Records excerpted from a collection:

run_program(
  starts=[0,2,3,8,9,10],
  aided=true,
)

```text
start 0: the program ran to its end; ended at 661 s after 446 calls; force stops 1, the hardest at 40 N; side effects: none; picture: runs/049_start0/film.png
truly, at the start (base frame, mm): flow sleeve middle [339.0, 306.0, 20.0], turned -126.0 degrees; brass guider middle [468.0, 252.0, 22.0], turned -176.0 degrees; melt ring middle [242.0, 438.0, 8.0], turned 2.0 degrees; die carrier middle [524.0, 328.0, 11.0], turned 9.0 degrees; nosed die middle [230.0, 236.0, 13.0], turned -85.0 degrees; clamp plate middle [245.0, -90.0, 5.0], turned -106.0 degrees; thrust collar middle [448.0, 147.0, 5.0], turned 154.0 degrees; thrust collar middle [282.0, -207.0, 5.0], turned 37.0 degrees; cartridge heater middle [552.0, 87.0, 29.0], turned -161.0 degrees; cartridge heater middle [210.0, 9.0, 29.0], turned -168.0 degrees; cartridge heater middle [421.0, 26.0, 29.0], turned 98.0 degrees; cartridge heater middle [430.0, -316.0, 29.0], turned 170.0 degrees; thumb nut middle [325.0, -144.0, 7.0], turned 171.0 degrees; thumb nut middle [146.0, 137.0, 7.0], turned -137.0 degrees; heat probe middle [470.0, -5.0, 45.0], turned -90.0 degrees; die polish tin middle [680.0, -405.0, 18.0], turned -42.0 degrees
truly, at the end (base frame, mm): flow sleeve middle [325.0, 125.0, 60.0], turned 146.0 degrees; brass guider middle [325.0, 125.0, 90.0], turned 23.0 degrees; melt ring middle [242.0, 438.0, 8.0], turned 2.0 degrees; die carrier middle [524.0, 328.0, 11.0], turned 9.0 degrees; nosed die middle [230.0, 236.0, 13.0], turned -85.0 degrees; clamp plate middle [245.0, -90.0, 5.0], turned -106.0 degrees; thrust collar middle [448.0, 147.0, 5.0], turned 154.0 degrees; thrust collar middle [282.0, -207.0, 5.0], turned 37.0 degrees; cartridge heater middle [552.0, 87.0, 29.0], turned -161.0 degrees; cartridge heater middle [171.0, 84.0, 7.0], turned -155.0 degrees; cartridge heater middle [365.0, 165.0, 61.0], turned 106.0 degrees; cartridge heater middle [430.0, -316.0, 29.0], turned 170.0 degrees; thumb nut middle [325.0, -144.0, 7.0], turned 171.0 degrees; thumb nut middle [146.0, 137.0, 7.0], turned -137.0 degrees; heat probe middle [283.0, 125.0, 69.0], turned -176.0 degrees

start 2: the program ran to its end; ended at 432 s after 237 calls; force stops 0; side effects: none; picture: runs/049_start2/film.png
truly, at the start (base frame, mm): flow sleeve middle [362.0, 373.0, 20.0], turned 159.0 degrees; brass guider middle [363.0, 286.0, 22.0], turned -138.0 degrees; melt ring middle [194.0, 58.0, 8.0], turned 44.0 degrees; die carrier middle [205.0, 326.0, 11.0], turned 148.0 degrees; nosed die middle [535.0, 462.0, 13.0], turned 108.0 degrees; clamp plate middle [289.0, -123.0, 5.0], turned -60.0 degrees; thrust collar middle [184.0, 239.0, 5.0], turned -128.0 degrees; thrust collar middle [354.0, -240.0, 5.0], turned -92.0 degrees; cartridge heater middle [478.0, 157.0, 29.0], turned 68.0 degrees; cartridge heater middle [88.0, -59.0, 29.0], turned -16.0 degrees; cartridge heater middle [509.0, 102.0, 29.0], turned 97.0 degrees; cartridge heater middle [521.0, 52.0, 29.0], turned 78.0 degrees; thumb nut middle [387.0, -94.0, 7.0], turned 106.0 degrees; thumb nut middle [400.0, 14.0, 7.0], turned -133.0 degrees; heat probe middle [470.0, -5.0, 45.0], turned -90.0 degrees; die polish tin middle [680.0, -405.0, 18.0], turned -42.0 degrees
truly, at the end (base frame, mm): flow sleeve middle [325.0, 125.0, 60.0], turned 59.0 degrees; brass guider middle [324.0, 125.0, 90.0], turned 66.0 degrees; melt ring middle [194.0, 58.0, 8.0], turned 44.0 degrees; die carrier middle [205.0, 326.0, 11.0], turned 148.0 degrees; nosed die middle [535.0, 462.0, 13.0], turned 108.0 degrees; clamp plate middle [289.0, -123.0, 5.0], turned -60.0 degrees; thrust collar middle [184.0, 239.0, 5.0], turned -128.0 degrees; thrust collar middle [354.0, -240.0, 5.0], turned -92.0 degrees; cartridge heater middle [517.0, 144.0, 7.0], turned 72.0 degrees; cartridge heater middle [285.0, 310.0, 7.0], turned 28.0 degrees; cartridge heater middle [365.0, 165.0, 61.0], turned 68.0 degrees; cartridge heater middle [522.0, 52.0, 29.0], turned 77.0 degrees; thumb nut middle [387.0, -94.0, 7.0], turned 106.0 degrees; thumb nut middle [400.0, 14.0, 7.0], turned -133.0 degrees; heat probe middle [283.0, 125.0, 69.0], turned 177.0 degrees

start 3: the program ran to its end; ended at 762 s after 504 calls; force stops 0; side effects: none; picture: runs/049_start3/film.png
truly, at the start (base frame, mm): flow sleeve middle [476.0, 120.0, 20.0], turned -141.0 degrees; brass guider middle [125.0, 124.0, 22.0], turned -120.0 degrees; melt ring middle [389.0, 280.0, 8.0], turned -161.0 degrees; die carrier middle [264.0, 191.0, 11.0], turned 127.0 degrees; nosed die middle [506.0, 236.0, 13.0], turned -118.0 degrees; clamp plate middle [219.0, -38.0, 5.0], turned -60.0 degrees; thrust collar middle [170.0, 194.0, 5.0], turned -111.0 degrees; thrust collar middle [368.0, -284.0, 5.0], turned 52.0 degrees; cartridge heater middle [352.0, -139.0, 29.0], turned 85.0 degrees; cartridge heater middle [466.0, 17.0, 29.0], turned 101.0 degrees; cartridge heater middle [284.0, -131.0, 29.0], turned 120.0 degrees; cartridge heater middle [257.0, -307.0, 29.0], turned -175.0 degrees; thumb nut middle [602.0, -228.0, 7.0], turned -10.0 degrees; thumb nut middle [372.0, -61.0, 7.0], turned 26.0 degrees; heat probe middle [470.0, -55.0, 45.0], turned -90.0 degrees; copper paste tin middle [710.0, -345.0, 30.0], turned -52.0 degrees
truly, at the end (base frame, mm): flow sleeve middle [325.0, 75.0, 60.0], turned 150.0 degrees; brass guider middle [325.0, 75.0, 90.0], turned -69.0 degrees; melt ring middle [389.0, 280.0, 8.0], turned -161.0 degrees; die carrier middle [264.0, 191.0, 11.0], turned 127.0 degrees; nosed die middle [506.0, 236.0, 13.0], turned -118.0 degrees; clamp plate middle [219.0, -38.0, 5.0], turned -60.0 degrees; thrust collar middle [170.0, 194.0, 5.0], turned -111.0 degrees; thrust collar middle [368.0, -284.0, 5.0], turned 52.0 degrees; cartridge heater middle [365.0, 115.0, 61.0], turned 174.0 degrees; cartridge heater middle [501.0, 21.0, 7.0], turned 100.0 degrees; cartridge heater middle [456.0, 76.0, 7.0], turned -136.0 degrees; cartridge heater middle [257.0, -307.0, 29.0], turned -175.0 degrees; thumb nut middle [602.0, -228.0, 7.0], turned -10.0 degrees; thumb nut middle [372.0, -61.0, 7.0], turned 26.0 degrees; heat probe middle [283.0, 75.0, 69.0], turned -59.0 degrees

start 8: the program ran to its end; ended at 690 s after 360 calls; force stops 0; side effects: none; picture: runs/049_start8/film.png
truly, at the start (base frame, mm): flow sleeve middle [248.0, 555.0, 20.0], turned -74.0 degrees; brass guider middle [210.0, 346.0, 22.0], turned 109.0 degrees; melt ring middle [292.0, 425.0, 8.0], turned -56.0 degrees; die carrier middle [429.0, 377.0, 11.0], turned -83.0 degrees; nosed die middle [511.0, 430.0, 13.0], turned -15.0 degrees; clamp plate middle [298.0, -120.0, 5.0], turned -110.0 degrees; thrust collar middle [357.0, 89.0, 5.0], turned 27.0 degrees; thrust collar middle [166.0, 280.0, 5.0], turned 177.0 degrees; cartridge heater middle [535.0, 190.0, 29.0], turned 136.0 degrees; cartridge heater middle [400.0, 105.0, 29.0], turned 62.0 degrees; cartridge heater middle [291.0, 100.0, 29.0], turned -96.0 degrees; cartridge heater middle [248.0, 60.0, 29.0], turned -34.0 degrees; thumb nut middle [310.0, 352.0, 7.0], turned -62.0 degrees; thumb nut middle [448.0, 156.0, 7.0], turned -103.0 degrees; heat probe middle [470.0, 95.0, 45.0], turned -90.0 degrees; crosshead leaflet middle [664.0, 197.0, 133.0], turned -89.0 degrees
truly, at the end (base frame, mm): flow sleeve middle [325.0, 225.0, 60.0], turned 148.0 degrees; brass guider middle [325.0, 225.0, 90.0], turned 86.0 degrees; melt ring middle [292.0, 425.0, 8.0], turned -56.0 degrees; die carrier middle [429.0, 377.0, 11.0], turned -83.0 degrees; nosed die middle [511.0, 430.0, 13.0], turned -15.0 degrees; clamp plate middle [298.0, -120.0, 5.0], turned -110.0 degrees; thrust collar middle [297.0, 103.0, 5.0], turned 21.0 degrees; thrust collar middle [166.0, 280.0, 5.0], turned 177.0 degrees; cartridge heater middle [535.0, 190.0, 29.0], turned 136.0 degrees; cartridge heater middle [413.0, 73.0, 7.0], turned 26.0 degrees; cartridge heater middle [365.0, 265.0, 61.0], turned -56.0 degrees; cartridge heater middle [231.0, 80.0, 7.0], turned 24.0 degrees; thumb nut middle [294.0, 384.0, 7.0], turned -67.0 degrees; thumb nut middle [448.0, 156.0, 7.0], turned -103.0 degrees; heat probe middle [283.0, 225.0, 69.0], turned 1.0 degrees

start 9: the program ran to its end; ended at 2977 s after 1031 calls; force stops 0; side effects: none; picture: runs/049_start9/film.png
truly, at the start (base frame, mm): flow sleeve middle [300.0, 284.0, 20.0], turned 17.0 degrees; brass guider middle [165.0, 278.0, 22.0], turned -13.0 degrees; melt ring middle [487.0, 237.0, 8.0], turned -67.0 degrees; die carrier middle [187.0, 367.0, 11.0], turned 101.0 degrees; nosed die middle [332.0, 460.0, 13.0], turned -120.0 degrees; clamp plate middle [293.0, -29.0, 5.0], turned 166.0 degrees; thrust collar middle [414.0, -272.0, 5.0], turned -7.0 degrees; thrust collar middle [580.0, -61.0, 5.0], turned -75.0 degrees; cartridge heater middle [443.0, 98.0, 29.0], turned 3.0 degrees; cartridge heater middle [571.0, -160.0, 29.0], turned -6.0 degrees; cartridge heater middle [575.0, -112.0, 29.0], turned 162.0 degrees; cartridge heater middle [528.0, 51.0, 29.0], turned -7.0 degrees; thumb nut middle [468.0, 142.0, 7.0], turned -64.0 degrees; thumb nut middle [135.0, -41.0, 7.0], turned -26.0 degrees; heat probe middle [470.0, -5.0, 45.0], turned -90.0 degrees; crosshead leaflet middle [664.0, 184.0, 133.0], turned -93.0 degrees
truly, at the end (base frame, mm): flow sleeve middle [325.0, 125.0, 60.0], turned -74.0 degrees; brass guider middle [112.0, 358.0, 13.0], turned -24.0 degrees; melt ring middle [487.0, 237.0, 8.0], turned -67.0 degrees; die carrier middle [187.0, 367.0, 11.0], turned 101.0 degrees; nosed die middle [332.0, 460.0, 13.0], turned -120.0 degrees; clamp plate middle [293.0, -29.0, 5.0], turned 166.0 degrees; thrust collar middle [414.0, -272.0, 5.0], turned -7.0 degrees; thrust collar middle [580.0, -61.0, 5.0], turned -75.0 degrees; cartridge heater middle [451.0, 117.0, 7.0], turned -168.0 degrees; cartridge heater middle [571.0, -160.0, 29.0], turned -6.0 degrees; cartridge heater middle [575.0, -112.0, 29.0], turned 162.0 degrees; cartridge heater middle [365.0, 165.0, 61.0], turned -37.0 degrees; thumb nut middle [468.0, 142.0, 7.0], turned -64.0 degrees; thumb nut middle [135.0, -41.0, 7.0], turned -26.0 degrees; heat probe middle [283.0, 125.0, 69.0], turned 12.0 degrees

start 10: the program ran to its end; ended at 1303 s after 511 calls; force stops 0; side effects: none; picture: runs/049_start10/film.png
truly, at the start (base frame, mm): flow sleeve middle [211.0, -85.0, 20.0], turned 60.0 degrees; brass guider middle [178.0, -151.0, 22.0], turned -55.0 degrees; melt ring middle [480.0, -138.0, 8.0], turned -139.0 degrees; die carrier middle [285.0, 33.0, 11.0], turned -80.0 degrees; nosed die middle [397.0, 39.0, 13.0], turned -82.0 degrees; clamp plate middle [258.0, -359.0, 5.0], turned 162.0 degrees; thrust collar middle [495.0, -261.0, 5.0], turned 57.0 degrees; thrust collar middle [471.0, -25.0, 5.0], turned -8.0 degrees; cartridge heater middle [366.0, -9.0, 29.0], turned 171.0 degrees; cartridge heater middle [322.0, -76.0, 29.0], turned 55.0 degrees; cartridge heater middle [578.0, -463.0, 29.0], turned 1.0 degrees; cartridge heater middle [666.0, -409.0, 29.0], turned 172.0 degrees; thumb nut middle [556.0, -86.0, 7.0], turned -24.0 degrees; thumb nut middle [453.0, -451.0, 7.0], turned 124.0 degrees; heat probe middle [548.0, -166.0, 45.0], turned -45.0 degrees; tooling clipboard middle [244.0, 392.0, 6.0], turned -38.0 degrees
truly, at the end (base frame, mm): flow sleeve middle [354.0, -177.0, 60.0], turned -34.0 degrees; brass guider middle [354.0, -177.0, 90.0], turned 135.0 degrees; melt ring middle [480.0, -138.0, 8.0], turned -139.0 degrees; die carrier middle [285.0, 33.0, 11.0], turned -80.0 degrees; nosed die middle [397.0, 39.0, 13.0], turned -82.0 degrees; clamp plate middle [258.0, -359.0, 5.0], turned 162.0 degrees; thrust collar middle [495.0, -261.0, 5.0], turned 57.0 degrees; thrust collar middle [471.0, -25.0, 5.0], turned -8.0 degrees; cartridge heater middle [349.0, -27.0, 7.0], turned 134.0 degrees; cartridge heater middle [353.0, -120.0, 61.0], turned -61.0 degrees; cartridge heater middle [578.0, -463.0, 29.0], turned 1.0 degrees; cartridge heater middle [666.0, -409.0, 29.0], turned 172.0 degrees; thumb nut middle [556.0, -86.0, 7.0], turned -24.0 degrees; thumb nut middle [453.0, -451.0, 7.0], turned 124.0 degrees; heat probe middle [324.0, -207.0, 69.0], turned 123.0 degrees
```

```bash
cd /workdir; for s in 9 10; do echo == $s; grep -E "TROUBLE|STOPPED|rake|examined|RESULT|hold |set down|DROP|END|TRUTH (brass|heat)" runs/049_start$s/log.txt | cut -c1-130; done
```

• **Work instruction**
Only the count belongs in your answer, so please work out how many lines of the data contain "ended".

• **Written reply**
6